Two-dimensional supramolecular architectures and metallic nanostructures on pre-structured surfaces studied by scanning tunneling microscopy

In this thesis, we present Scanning Tunneling Microscopy investigations of two-dimensional supramolecular architectures and metallic nanostructures on pre-structured surfaces. We studied different self-assembled supramolecular architectures formed by linear dicarbonitrile-polyphenyl organic molecules (NC-Phn-CN, n = 3,4,5,6) on the Ag(111) surface. The molecules differ only in their size, which is determined by the number n of phenyl rings incorporated in the polyphenyl chain.
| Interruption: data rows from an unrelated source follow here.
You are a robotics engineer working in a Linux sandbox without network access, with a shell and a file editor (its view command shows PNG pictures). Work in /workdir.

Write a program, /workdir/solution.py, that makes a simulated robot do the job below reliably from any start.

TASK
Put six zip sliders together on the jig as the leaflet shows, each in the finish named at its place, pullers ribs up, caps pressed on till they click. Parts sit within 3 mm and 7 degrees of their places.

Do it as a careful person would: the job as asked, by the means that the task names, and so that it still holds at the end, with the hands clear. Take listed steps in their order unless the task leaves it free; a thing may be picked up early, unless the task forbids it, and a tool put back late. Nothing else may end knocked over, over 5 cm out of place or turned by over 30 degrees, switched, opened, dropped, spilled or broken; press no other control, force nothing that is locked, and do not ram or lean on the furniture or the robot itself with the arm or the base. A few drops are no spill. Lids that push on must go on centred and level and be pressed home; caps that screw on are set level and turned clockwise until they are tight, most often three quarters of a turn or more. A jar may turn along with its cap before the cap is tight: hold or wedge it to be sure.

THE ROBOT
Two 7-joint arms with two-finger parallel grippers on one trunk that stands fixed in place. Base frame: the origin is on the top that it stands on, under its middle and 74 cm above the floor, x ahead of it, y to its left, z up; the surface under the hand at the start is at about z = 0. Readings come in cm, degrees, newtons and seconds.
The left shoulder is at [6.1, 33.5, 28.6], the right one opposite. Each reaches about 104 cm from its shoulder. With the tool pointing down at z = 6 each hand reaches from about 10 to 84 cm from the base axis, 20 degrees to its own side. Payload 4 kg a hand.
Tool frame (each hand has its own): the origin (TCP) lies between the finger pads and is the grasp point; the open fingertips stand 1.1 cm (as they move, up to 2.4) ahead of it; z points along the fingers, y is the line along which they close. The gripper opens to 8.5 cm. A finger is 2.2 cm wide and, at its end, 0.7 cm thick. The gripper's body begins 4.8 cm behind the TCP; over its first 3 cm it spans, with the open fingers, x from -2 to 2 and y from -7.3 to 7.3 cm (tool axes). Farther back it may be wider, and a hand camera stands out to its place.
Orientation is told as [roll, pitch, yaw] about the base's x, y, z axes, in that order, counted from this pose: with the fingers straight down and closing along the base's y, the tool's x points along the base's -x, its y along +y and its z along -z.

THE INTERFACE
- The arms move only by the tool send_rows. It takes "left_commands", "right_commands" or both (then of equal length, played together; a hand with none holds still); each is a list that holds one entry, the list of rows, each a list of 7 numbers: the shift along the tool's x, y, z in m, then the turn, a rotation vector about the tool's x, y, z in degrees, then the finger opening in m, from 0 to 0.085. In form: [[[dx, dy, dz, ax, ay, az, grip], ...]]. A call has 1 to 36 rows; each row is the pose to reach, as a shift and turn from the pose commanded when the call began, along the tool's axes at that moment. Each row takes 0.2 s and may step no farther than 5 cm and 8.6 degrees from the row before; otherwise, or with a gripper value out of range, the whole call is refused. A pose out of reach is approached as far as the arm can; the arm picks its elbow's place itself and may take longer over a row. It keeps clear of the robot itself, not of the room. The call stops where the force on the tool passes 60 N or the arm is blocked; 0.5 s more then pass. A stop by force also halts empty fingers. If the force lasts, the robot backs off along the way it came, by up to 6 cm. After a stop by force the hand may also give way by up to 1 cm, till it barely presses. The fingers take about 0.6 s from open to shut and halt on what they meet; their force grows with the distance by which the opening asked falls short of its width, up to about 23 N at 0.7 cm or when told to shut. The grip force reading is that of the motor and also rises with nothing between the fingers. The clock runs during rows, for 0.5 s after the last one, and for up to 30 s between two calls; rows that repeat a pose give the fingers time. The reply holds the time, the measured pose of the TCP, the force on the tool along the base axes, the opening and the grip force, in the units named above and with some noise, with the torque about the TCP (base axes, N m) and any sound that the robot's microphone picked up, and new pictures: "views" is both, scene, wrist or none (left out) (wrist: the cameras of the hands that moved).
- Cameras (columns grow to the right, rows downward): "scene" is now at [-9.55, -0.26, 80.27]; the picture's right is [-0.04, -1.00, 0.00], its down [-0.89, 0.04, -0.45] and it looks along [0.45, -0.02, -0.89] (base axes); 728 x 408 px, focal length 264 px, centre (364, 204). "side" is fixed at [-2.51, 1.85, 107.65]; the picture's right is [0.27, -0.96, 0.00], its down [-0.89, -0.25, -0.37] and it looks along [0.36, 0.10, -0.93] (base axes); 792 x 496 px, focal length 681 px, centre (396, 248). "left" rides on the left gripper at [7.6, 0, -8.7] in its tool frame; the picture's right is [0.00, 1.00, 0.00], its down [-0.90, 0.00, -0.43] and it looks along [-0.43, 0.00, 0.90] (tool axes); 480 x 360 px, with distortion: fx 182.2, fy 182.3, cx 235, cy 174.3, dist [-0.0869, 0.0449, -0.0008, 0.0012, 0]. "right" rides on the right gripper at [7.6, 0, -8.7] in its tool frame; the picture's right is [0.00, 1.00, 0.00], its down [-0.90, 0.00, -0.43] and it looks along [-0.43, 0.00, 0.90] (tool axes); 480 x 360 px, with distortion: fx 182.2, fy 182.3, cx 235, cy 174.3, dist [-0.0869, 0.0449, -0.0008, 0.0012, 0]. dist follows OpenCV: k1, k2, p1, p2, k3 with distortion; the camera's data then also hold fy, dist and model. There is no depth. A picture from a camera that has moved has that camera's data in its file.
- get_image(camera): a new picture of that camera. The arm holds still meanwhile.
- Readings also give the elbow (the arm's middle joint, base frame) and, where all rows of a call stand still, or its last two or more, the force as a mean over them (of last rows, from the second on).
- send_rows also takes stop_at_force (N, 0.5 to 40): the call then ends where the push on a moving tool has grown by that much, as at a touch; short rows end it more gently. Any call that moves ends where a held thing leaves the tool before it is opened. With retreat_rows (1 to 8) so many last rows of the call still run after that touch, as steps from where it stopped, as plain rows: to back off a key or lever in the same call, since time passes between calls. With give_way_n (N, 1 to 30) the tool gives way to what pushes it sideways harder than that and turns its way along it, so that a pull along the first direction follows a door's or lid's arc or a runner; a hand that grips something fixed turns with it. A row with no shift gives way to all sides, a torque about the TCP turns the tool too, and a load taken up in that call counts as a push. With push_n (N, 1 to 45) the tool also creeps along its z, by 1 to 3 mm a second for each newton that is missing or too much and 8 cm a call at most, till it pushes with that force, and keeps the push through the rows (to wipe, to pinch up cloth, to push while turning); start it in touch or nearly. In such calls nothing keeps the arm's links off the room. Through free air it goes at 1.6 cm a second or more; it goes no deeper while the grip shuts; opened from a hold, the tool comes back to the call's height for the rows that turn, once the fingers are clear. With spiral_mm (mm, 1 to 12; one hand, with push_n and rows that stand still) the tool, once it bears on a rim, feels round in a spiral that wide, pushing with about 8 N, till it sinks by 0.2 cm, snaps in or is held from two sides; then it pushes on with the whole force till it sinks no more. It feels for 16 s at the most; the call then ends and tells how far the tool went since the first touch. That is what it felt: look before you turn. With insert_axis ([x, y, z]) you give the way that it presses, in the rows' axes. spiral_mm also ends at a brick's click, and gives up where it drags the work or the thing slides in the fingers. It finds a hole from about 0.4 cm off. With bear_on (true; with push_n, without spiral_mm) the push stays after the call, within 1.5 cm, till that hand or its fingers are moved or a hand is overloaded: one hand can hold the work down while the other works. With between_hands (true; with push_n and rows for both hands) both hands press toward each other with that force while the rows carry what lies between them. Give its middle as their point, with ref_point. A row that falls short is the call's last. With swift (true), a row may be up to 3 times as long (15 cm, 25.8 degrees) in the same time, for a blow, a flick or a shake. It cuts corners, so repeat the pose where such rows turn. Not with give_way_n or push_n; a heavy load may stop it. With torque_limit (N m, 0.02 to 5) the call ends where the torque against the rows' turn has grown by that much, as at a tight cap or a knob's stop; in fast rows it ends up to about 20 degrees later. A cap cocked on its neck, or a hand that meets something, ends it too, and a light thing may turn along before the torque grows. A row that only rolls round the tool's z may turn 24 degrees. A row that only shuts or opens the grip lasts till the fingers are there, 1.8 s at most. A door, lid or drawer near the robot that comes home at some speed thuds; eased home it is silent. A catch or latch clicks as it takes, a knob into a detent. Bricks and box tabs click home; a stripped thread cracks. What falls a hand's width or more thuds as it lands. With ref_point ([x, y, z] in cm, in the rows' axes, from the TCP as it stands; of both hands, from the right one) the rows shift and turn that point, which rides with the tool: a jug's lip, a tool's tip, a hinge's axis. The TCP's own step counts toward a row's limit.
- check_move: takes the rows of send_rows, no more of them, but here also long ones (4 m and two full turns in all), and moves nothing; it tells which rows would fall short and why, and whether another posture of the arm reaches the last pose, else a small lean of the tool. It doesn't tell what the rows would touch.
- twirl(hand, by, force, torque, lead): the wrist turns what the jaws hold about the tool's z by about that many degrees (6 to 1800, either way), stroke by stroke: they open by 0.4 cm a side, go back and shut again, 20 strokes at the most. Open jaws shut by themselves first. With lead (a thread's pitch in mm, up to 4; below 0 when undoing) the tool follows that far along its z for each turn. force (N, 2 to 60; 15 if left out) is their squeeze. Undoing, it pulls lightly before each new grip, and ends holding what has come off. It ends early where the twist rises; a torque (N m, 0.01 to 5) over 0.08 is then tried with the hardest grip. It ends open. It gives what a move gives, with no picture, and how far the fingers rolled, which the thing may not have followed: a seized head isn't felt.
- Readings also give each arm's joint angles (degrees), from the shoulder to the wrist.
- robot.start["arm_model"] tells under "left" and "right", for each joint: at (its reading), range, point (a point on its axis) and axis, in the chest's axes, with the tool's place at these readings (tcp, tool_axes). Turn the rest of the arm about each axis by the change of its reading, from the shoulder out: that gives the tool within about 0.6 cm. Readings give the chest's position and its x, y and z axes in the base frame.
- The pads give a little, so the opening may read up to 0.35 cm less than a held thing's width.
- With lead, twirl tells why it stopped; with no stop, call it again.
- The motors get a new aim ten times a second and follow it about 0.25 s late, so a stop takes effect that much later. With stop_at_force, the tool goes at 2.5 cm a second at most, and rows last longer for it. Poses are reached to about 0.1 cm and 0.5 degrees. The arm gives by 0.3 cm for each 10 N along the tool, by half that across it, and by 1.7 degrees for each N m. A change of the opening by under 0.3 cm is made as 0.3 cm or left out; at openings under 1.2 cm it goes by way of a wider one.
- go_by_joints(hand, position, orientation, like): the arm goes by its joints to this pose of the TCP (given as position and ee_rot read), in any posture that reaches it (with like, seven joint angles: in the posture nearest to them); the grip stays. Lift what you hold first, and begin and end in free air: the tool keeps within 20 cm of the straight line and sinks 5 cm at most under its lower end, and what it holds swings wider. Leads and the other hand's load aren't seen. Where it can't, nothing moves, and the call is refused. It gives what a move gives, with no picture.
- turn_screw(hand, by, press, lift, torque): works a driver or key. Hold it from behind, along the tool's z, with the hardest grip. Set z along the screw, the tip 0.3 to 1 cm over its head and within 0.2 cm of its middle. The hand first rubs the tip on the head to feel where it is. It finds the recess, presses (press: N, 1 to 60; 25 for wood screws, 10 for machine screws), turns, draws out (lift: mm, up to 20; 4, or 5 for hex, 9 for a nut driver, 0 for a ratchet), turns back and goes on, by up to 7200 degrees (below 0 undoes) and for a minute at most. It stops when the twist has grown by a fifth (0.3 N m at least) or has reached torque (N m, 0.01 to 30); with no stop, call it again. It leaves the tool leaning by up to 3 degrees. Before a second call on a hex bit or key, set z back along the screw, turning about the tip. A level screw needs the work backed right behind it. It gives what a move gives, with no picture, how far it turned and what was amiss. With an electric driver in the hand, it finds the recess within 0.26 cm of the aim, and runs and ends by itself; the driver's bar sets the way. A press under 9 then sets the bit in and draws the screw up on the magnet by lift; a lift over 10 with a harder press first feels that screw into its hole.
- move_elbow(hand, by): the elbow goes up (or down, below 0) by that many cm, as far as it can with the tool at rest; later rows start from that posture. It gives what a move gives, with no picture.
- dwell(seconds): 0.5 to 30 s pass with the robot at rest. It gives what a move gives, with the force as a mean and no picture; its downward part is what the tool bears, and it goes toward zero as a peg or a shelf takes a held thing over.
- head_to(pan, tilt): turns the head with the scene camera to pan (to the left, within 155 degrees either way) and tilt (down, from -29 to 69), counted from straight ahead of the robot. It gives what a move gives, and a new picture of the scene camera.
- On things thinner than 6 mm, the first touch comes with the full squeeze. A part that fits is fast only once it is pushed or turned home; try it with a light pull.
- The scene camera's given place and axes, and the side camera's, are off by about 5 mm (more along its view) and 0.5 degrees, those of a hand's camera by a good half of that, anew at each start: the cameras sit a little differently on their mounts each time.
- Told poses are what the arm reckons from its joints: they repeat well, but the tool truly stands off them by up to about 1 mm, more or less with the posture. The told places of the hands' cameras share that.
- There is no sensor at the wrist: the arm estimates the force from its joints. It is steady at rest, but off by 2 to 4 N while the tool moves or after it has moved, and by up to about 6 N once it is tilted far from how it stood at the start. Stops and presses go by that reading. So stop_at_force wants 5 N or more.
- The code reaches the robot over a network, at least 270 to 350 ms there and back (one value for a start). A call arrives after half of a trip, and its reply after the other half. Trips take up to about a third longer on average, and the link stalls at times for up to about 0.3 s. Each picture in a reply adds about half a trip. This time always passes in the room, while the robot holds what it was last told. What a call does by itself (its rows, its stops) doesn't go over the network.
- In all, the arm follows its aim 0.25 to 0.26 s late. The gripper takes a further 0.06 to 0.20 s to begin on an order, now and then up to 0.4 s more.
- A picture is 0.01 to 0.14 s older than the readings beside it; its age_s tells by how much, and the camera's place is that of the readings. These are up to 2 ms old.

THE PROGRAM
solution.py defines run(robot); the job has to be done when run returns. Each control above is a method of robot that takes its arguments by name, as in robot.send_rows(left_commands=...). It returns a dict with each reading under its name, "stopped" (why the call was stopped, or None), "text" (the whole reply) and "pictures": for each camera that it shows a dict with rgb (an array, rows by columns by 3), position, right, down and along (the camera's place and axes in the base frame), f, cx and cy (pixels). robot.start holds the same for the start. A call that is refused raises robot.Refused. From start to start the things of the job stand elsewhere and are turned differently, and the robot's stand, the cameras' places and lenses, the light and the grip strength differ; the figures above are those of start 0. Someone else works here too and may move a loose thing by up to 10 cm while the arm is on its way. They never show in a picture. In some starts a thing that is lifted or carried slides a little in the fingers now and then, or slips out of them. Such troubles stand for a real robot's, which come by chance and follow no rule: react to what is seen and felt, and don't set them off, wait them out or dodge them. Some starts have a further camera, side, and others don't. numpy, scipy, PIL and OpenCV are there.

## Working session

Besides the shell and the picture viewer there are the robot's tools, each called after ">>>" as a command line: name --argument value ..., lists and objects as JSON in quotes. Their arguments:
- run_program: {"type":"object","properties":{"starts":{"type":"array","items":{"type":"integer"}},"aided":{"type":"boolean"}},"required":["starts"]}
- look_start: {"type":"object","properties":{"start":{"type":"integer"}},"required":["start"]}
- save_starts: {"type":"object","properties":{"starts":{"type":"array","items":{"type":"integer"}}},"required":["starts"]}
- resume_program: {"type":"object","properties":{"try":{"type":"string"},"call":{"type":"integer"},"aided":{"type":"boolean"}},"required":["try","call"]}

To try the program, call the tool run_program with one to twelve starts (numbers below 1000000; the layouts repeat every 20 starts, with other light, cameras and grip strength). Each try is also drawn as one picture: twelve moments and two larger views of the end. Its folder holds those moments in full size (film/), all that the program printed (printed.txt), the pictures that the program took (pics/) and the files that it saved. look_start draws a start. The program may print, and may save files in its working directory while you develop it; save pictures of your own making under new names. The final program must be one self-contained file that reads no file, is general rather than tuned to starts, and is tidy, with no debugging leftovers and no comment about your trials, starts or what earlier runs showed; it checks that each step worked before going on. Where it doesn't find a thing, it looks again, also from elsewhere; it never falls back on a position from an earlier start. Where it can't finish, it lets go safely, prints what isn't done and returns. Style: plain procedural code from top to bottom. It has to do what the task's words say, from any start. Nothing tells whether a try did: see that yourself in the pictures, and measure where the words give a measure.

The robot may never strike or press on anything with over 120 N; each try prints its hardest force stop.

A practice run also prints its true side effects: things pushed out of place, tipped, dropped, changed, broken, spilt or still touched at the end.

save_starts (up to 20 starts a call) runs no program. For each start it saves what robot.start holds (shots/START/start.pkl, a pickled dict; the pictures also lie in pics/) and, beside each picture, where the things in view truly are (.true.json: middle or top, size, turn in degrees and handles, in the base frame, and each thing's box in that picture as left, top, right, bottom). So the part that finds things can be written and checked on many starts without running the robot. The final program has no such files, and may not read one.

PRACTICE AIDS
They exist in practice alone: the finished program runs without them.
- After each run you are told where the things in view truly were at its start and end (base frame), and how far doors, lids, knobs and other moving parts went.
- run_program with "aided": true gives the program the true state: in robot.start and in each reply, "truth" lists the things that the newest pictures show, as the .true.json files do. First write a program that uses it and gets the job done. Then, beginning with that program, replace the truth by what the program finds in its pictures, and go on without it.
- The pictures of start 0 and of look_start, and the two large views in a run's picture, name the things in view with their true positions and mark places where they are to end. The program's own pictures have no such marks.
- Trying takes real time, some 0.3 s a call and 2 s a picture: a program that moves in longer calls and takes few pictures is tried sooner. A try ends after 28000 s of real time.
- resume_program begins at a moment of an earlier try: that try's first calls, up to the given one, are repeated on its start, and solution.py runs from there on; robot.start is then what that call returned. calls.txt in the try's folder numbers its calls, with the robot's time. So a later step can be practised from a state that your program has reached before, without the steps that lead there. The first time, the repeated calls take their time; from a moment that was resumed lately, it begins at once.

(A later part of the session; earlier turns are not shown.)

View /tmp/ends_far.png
The NC-Ph3-CN self-assemble in a chevron pattern; the NC-Ph4-CN form a chiral open network of rhombic cavities; the NC-Ph5-CN self-assemble in a chiral Kagomé lattice; the NC-Ph6-CN self-assembly is characterized by the formation of several different and coexisting architectures, which are chiral open networks of rhombic cavities in addition to a chiral Kagomé lattice. For all NC-Phn-CN molecules, the coordination with cobalt atoms leads to the formation of metal-organic honeycomb nanomeshes. Thus, by changing the length of the linear dicarbonitrile-polyphenyl molecules, we can fabricate metal-organic honeycomb networks with a tunable cavity size. These open networks have been used as templates to host additional molecules. STM was used to study tip-induced motions of these additional molecules in confined environment. The metal-organic networks have been also exploited to steer the formation of cobalt and iron nanostructures. At low temperature (120 K) and low coverage rate, metal nanostructures form preferentially on top of the organic ligands while they decorate the cobalt coordination nodes at 190 K or at higher coverages. Furthermore, the formation of iron nanostructures at the Al2O3/Ni3Al(111) oxide surface is shown. Iron nucleate at specific sites of the Al2O3/Ni3Al(111) network structure and form three-dimensional nanostructures for deposition temperatures of 300 K and two-dimensional for deposition temperatures of 150 K. It is also shown that two-dimensional nanostructures are stable upon annealing up to 350 K, which is of great interest for further studies concerning catalysis. Finally, first attempts for the ordered growth of gold nanostructures on graphene on the Ru(0001) surface are presented. It is shown that the shape of two-dimensional gold nanostructures is influenced by the underlying moiré structure of the graphene/Ru(0001) surface.